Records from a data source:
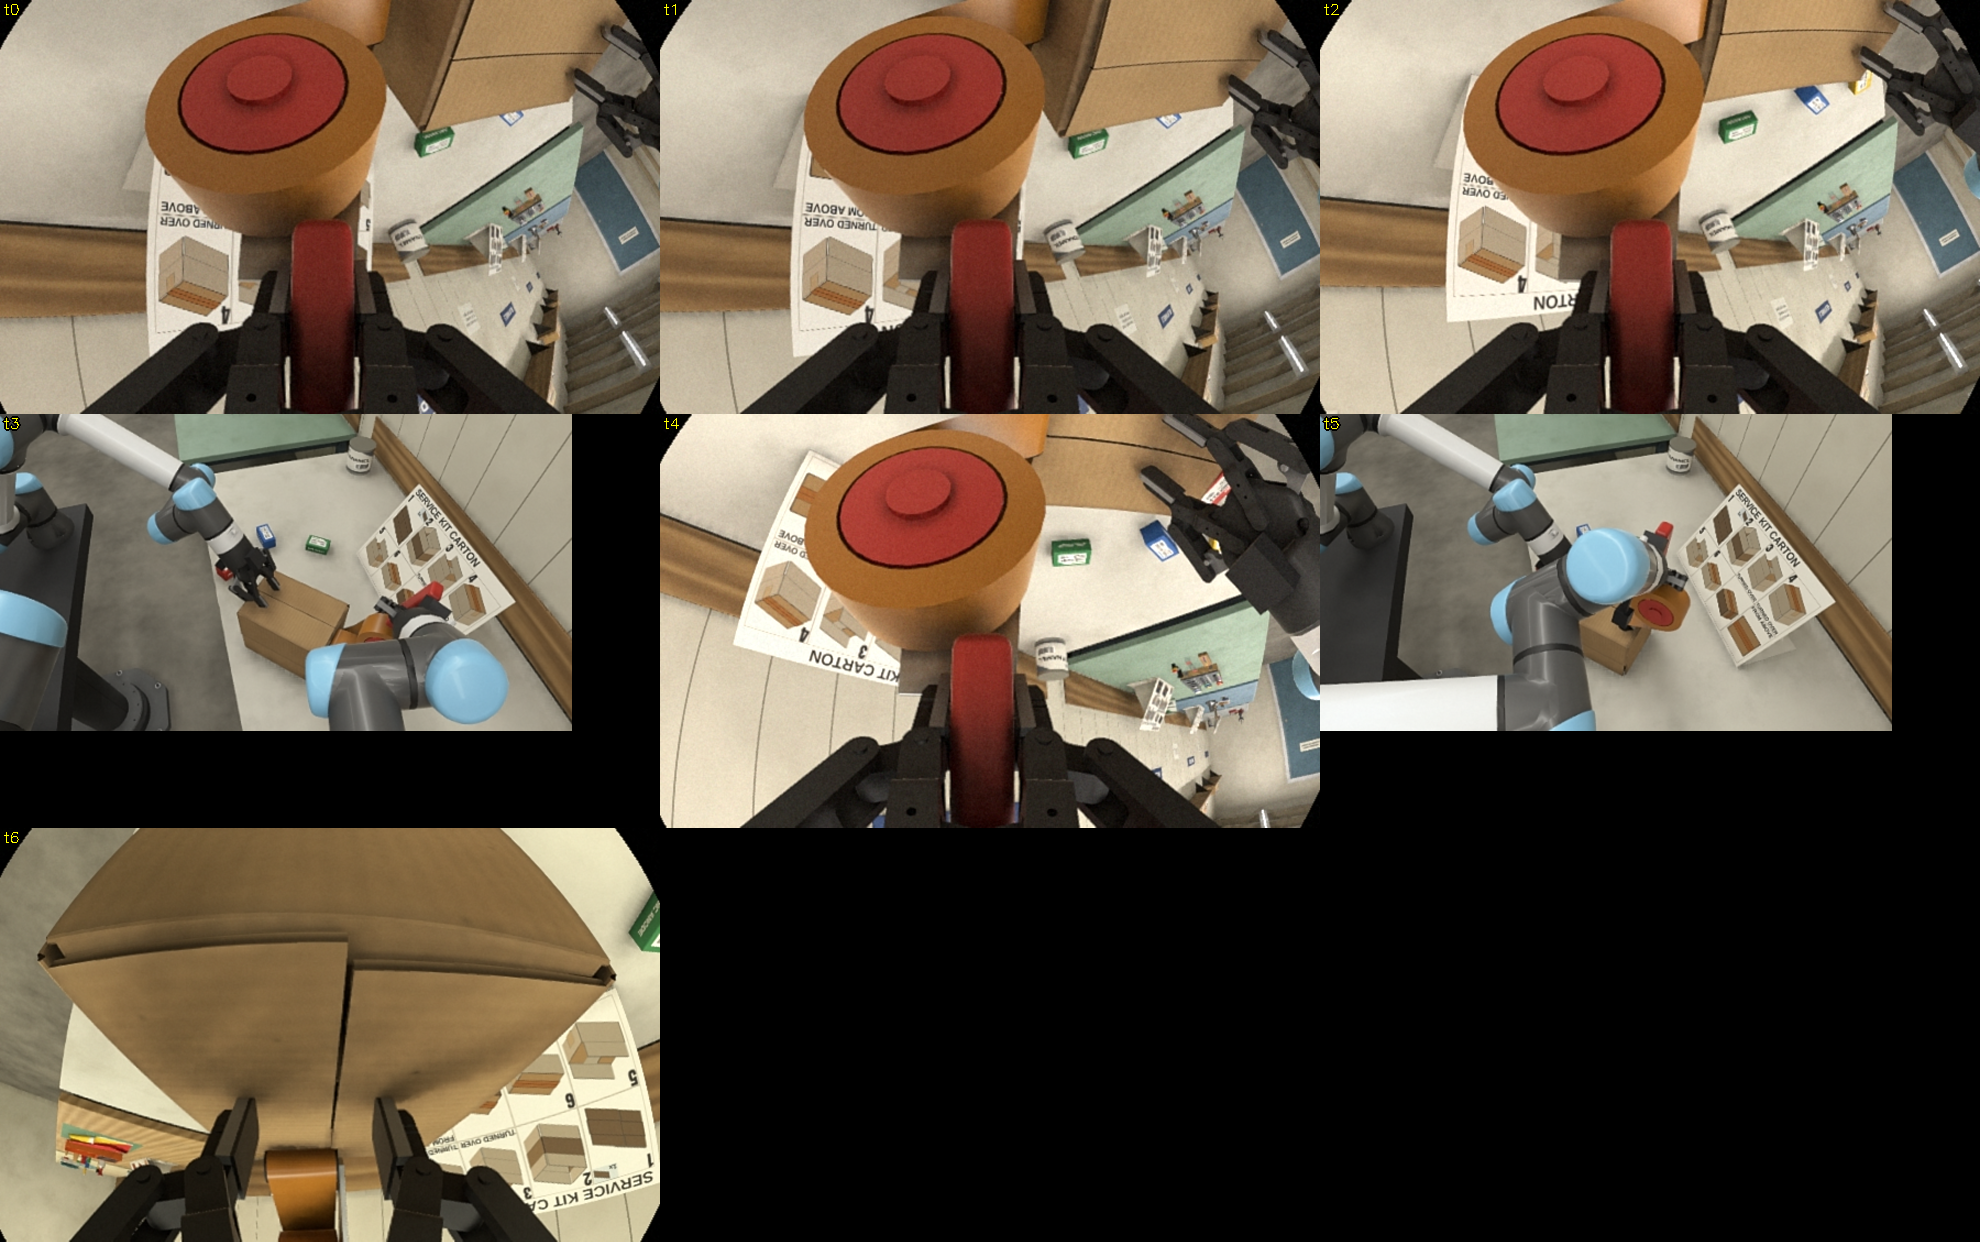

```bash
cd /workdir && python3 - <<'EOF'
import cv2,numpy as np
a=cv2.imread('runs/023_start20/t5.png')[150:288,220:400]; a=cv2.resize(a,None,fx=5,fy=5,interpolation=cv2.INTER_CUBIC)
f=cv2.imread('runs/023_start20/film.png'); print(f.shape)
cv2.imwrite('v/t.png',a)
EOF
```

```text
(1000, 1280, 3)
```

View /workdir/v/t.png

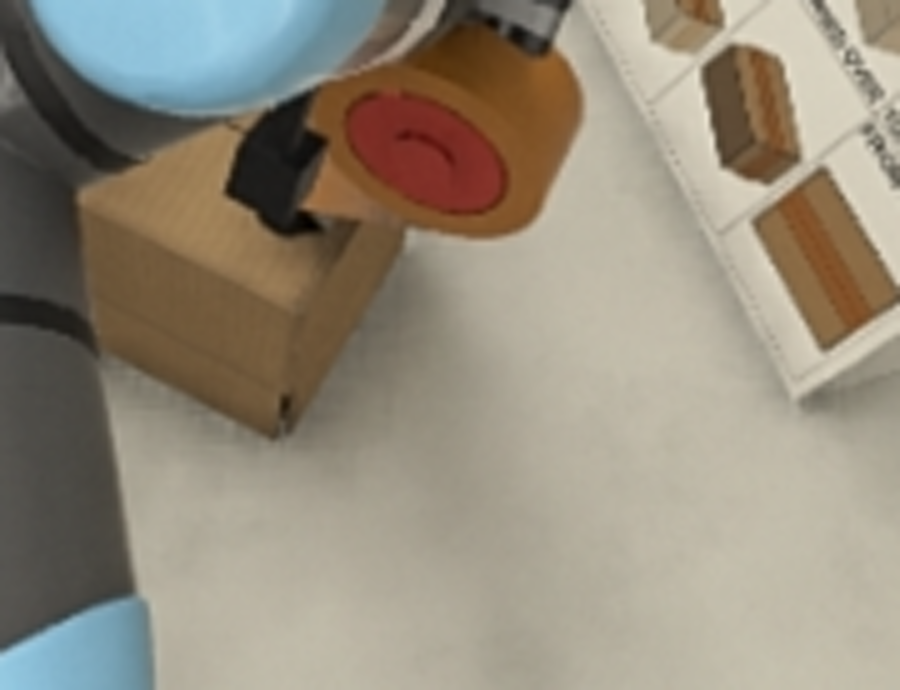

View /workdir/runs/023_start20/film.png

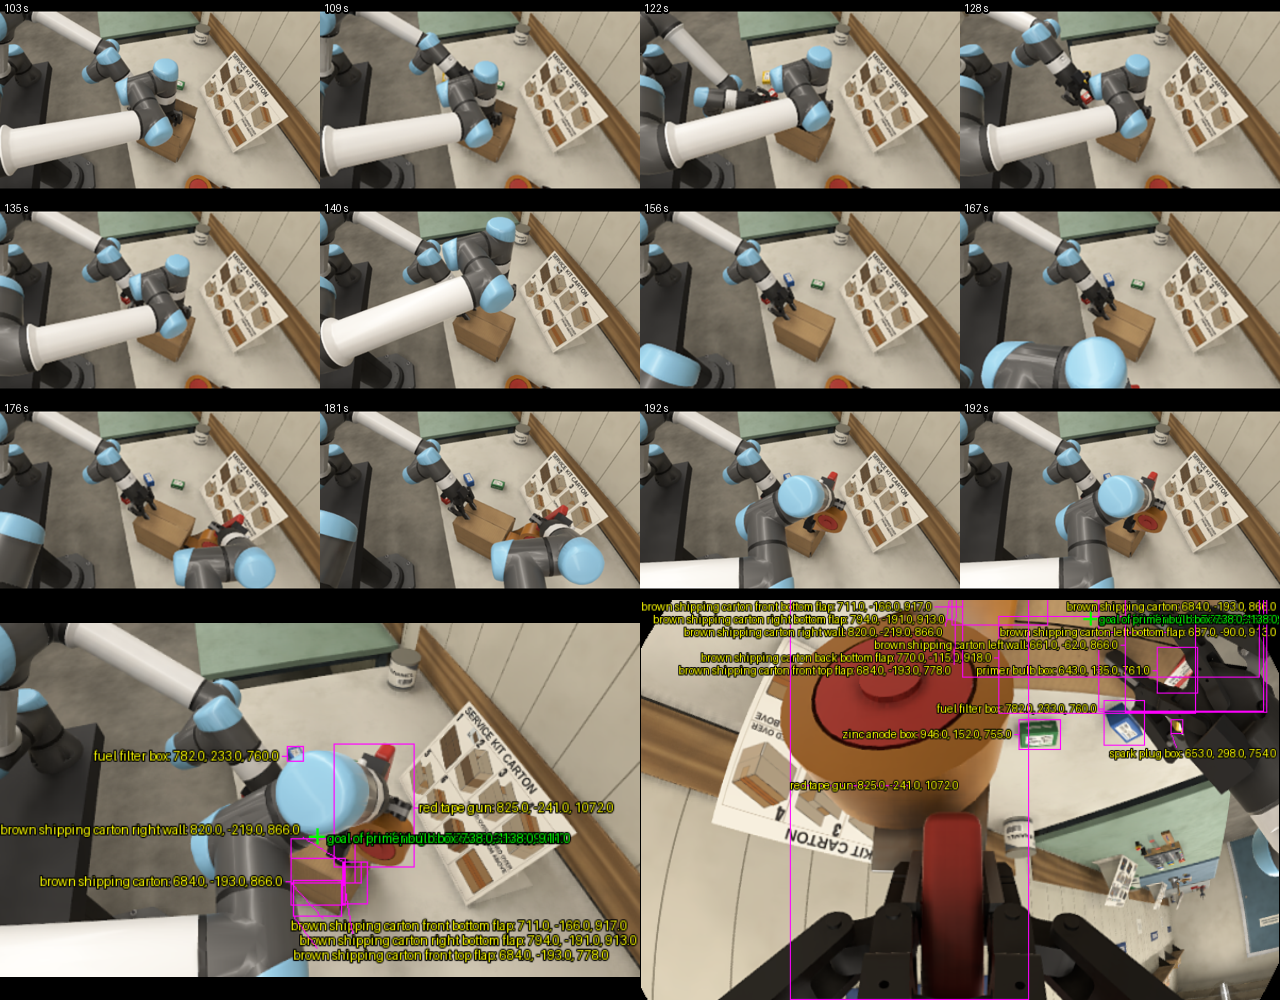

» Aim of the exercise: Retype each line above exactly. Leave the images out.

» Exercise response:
```bash
cd /workdir && python3 - <<'EOF'
import cv2,numpy as np
a=cv2.imread('runs/023_start20/t5.png')[150:288,220:400]; a=cv2.resize(a,None,fx=5,fy=5,interpolation=cv2.INTER_CUBIC)
f=cv2.imread('runs/023_start20/film.png'); print(f.shape)
cv2.imwrite('v/t.png',a)
EOF
```

```text
(1000, 1280, 3)
```

View /workdir/v/t.png


View /workdir/runs/023_start20/film.png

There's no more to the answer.